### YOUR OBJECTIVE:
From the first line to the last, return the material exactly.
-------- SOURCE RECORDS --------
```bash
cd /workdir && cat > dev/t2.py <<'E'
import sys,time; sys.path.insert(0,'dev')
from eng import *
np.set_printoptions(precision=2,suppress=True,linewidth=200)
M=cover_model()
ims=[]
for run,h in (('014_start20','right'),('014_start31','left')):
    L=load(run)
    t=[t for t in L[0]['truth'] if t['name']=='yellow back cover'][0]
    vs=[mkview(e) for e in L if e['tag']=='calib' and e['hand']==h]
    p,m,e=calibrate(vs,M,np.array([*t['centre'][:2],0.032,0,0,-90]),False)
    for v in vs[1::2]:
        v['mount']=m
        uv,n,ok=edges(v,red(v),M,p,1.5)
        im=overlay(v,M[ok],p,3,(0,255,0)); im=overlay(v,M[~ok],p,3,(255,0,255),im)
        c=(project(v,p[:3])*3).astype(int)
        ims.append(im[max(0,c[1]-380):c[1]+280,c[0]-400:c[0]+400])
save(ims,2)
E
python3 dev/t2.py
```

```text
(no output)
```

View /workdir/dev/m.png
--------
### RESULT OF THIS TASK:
```bash
cd /workdir && cat > dev/t2.py <<'E'
import sys,time; sys.path.insert(0,'dev')
from eng import *
np.set_printoptions(precision=2,suppress=True,linewidth=200)
M=cover_model()
ims=[]
for run,h in (('014_start20','right'),('014_start31','left')):
    L=load(run)
    t=[t for t in L[0]['truth'] if t['name']=='yellow back cover'][0]
    vs=[mkview(e) for e in L if e['tag']=='calib' and e['hand']==h]
    p,m,e=calibrate(vs,M,np.array([*t['centre'][:2],0.032,0,0,-90]),False)
    for v in vs[1::2]:
        v['mount']=m
        uv,n,ok=edges(v,red(v),M,p,1.5)
        im=overlay(v,M[ok],p,3,(0,255,0)); im=overlay(v,M[~ok],p,3,(255,0,255),im)
        c=(project(v,p[:3])*3).astype(int)
        ims.append(im[max(0,c[1]-380):c[1]+280,c[0]-400:c[0]+400])
save(ims,2)
E
python3 dev/t2.py
```

```text
(no output)
```

View /workdir/dev/m.png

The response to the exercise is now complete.